You've already seen imfill. Here's how imclearborder works.

url_sample = 'http://blogs.mathworks.com/images/steve/168/aug31.png';
imshow(bw_sample)
title('imclearborder demonstration - input image')

bw_sample_clearborder = imclearborder(bw_sample);
imshow(bw_sample_clearborder)
title('imclearborder demonstration - output image')


You can see that any connected component touching any image border has been removed.

Going back to our task, I'm going to proceed first by identifying the background pixels that are inside the text characters. Roughly speaking, I'll tackle this phase by working "from the outside in."

First, let's identify and remove the pixels that are external to the characters.

bw2 = ~bw;
imshow(bw2)
title('Complement of original image')

bw3 = imclearborder(bw2);
imshow(bw3)
title('External pixels removed from the foreground')


Now let's complement the image and clear the borders again.

bw4 = ~bw3;
imshow(bw4)
title('Complement of bw3')

bw5 = imclearborder(bw4);
imshow(bw5)
title('After second border-clearing')


If we fill the holes in the image bw5 above, and then take the exclusive-or of the result with bw5 we'll be left only with the internal hole pixels inside the characters.

bw6 = imfill(bw5,'holes');
bw7 = xor(bw6,bw5);
imshow(bw7)
title('Internal hole pixels')


We're almost there. We can now use bw6 to "fix up" the initial filled result, bw_filled, using an exclusive-or operation.

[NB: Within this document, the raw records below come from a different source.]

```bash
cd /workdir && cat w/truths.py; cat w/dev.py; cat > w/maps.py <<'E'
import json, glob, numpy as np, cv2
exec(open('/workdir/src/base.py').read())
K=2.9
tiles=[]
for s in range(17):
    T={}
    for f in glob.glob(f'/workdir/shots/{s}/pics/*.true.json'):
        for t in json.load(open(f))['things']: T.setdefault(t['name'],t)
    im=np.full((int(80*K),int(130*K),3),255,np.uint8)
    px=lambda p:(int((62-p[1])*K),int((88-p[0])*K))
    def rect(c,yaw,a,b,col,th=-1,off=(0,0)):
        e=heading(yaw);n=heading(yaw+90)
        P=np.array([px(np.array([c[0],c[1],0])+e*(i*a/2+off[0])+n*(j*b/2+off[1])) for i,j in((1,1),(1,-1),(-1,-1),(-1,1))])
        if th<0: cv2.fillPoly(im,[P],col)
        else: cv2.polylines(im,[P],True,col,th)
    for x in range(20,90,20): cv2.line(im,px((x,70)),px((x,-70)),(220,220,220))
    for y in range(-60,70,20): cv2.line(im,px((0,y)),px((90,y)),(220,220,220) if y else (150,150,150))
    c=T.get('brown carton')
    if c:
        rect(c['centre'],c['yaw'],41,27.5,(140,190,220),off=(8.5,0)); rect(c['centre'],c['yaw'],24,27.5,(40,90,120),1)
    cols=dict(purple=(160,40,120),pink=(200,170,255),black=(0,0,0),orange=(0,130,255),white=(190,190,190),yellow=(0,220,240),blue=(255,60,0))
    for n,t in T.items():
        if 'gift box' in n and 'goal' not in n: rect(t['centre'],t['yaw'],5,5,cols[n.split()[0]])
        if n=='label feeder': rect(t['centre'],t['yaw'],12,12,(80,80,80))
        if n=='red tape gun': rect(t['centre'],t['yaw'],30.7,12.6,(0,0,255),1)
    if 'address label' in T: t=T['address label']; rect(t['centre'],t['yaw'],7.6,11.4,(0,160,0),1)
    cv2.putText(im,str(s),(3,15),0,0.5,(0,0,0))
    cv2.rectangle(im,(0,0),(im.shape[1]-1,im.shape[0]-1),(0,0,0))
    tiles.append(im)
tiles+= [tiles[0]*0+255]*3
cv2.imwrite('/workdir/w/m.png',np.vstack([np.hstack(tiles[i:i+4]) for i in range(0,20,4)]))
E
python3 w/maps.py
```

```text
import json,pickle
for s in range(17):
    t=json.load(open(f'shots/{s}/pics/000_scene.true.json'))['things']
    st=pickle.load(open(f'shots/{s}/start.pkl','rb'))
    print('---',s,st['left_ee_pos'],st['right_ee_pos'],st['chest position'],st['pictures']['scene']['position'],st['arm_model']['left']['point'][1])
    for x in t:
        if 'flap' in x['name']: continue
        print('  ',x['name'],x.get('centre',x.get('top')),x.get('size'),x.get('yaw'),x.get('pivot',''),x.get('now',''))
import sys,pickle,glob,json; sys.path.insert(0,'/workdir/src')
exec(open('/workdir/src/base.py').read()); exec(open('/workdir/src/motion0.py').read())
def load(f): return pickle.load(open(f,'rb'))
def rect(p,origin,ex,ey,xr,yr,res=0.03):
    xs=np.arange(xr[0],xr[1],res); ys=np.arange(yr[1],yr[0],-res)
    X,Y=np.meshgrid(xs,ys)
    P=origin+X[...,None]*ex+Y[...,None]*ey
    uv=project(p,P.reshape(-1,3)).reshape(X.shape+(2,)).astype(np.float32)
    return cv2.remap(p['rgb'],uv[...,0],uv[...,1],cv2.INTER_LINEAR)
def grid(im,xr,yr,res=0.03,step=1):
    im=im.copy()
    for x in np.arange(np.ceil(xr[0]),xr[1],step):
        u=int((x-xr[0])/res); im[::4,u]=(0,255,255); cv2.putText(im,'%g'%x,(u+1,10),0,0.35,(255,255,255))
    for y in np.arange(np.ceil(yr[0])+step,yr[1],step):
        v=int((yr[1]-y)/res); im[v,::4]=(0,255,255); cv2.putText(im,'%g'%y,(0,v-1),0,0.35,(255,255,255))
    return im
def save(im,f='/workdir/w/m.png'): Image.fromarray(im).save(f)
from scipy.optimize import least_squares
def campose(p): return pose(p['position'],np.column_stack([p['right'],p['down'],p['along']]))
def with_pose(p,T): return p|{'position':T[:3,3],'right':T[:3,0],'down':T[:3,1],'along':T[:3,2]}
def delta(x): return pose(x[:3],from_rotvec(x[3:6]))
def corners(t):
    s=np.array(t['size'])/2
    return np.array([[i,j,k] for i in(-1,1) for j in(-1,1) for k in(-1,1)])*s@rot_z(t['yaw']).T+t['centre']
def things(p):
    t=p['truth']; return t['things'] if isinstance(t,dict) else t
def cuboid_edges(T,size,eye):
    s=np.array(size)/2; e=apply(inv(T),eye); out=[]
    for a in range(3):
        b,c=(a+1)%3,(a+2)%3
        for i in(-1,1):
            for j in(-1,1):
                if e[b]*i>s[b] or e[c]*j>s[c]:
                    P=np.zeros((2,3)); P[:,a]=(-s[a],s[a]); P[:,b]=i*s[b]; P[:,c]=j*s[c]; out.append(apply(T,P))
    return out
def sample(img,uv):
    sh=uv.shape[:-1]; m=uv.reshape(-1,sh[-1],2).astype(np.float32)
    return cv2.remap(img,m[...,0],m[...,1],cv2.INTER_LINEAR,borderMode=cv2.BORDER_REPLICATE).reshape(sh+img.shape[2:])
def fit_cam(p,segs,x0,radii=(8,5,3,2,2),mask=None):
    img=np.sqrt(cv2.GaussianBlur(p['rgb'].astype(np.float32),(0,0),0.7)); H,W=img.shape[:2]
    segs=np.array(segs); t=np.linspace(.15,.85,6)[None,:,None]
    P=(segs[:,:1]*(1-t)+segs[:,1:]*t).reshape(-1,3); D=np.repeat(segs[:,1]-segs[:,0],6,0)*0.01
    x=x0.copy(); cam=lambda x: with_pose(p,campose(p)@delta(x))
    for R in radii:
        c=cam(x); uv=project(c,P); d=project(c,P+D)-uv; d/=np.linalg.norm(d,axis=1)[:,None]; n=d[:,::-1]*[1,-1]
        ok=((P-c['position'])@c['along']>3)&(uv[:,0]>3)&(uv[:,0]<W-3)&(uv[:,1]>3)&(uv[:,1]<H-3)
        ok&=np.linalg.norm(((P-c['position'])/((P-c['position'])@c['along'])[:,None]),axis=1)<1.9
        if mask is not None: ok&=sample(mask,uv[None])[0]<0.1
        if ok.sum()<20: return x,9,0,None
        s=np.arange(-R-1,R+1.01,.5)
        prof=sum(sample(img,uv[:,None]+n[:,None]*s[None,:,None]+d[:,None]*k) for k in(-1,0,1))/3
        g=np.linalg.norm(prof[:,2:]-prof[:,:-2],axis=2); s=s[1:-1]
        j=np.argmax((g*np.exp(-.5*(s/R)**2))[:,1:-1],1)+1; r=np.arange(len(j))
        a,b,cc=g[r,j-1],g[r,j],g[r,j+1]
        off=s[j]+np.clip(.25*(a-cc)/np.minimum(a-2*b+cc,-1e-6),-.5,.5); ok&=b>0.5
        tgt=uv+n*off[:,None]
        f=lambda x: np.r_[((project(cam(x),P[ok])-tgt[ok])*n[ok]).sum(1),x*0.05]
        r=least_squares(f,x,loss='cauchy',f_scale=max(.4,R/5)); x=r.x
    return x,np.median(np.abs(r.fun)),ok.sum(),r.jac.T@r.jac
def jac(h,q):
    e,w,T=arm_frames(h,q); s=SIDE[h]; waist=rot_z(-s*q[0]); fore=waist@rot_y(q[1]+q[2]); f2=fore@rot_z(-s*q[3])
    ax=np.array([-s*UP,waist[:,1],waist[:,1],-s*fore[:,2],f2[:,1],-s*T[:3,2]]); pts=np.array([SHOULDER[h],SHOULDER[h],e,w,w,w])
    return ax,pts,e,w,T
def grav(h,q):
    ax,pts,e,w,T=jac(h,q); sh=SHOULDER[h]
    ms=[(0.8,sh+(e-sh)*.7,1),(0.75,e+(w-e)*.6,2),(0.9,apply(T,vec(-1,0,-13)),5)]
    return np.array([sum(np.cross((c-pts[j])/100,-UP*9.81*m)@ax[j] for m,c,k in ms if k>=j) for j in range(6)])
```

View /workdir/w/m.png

bw_final = xor(bw_filled,bw7);
imshow(bw_final)
title('Presto!')


Readers, how would you solve this problem? Brett and I think there might be a couple of other reasonable approaches. Let us know in the comments.

Get the MATLAB code

Published with MATLAB® R2016b

Pierre replied on : 1 of 7

Without changing the algorithm, each imclearborder(bw) can be replaced by imfill(bw,[1 1]). I guess that this simple flood fill executes much faster than the imclearborder, which contains several operations (padarray, imerode, imreconstruct).

Steve Eddins replied on : 2 of 7

Pierre—Thanks.

Wolfgang replied on : 3 of 7

Interesting problem! I’d use bwboundaries:

bw_filled = imfill(bw,'holes');
[~,L,~,A] = bwboundaries(bw);
[i,j] = find(A);
I = ismember(j,i);
bw_filled(ismember(L,i(I))) = false;
imshow(bw_filled)

Best regards, Wolfgang

Steve Eddins replied on : 4 of 7

Wolfgang—Thanks!

bshoelso replied on : 5 of 7

Steve:

Pierre’s comment intrigued me, so I tested his idea out. In fact, imfill(bw,[1 1]) is faster than imclearborder(bw)–by about 2.5 times. BUT…a) they do not produce the same results; and b) both imclearborder(bw) runs on these images in about 5 milliseconds. (It’s pretty fast!)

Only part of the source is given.